Important Note. If you wait until the last minute to begin your homework assignments, I will not be available to answer questions if you have problems. Programming assignments are notorious in the sense that oftentimes most of the time completing the assignment occurs after you thought you had the problem solved. So you MUST start your homework early. I suggest attempting the assignment the day it is given, or the day after, so that if you have a problem you can ask early. If you continue to have problems in trying to complete the assignment, you will have time to ask again. Working on programming assignments is much less stressful if you start early!
I make no promise ahead of time what the exact cutoff will be in terms of the number of points to achieve an A+, A, A-, etc. These will depend on how the course goes. I will use the guidelines below in assigning letter grades. After the first few weeks, I will include a "letter grade if the semester ended today" in your grades. You can keep track of how you are doing in the course with the grades on the blackboard site for this course.
The following is roughly what I would expect by the end of the semester to earn a particular grade.
A+/A Superior. You understand all of the graphics algorithms very well, and your programming assignments are great. You could keep learning more of the material on your own if you wanted to.
A-/B+ Excellent. You had misunderstandings with just a few of the graphics algorithms, or just a few of your programming assignments were not great. You really learned everything you needed to in the class, and should be all set to keep writing graphics programs on your own.
B/B- Good. You have done well on many of the assignments/exams but not well on others. You have learned many of the topics well, but others you may not understand very well. You could probably write programs that are very similar to those we did in class, but might have trouble doing things that are much different than what we did in class.
C+/C/C- Adequate. You have basic understanding of the most important concepts but do not understand the finer points. Many of your programming assignments were not correct. You would probably not be able to complete very interesting graphics programs on your own.
D+/D/D- Poor. You have put in a genuine effort, and you have displayed mastery of some of the concepts. But you have missed some of the important concepts as well, and you probably would not be able to write even a basic graphics program on your own.
F Failing. For much of the material in the course, you do not even know the basic information or have not turned in assignments.

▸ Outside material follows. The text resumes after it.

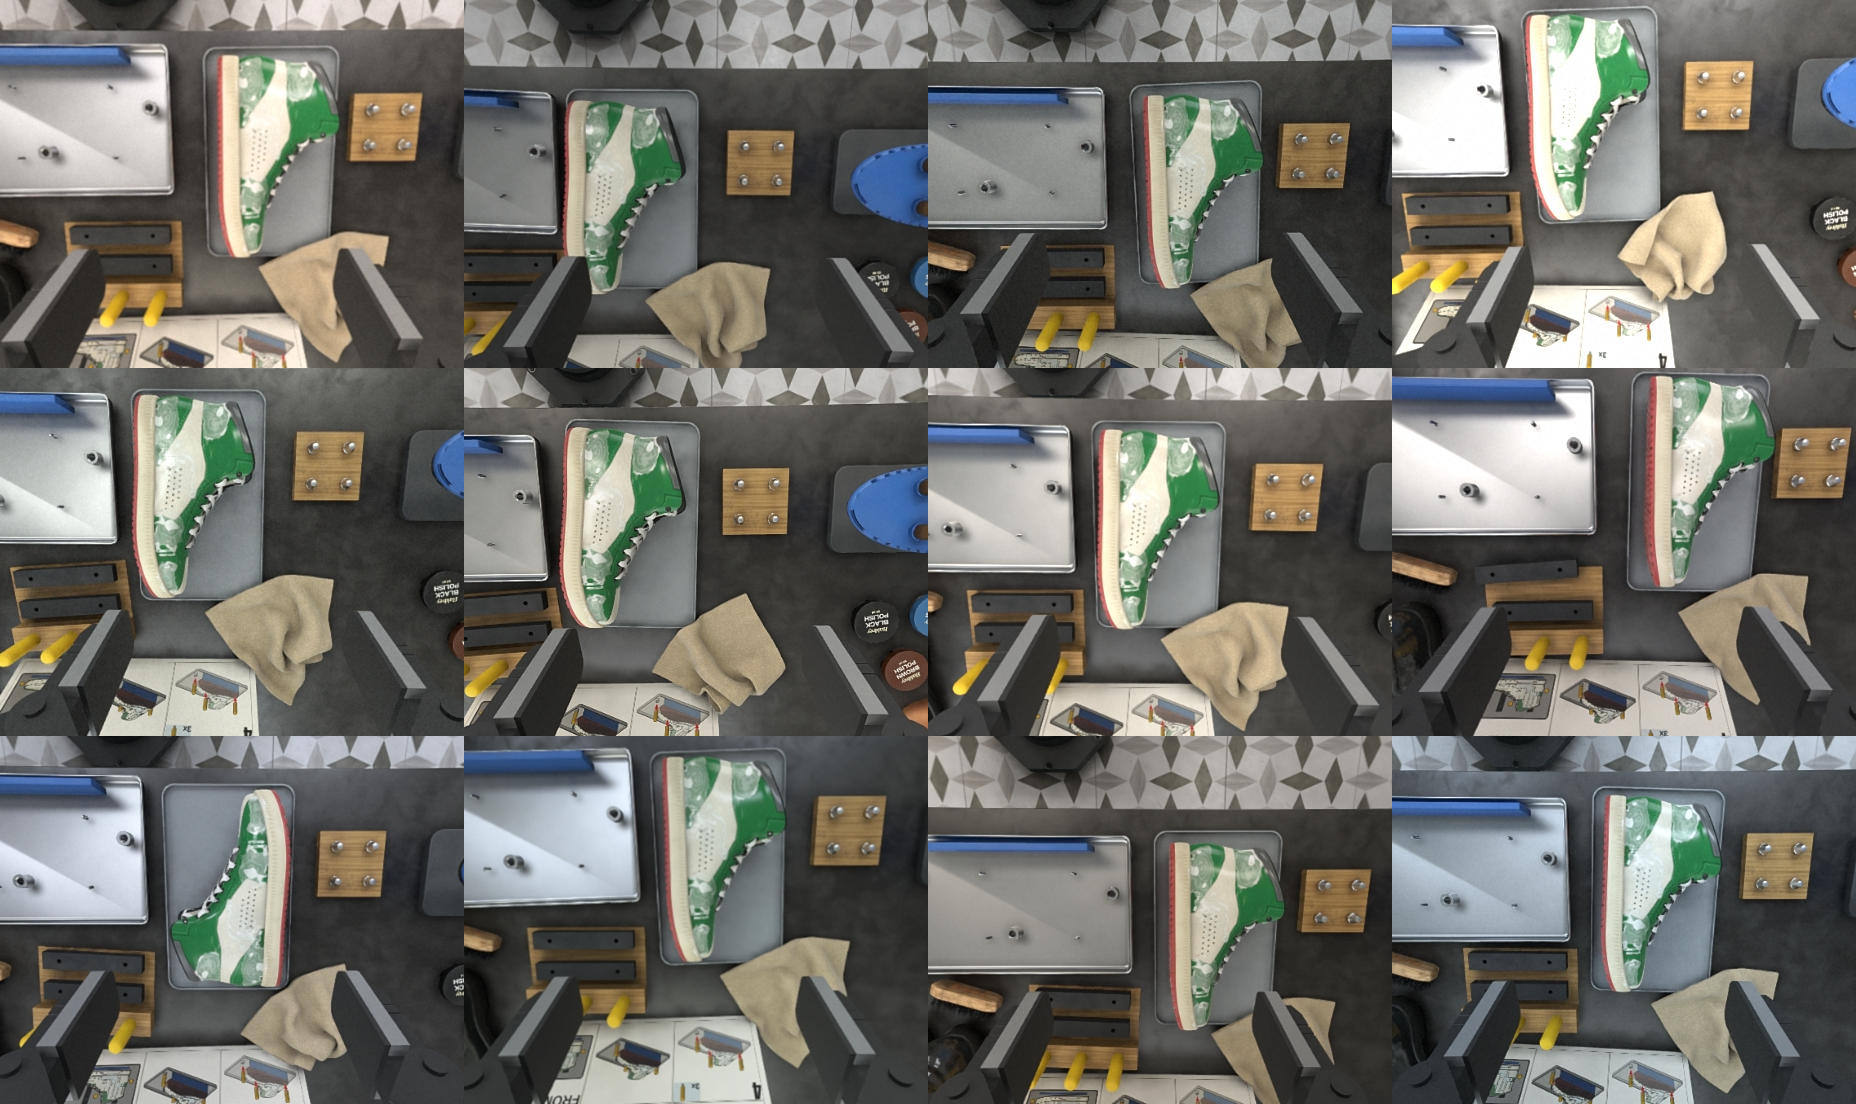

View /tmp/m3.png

For some programming assignments, I will assign a grade based on correctness and style. The exact breakdown may vary slightly from one assignment to another. In general, 60-70% of the points for an assignment will be given based on whether it is correct. The remaining 30-40% will be given based on good programming style: (i) choosing variable and function names that are descriptive/appropriate, (ii) writing code that is easy to understand and efficient, (iii) including documentation at the top of each file about what is in that file and how to use it, (iv) including documentation with each function describing what the function does (including what should be input to the function and what the function outputs), (v) documentation throughout each function describing the flow of the program. For portions of the code that are given to you, you do not need to add documentation to those parts of the code; if I give you partially completed code, you are responsible only for documenting the code that you add.
The course has a blackboard site. Click here to go to blackboard. You should see CS 440 or CS 540 listed under your courses for the current term. The blackboard site is used for giving you your grades. The blackboard site can also be used to post questions/comments about the class. You have the option of posting your questions in blackboard or just sending email. If you do not want your question visible to the rest of the class, then send email. It could be good to post the question on blackboard because (1) other students may be having the same problem and could benefit from seeing the answer to your question, (2) other students can respond to your question/comment - and may do so sooner than I do.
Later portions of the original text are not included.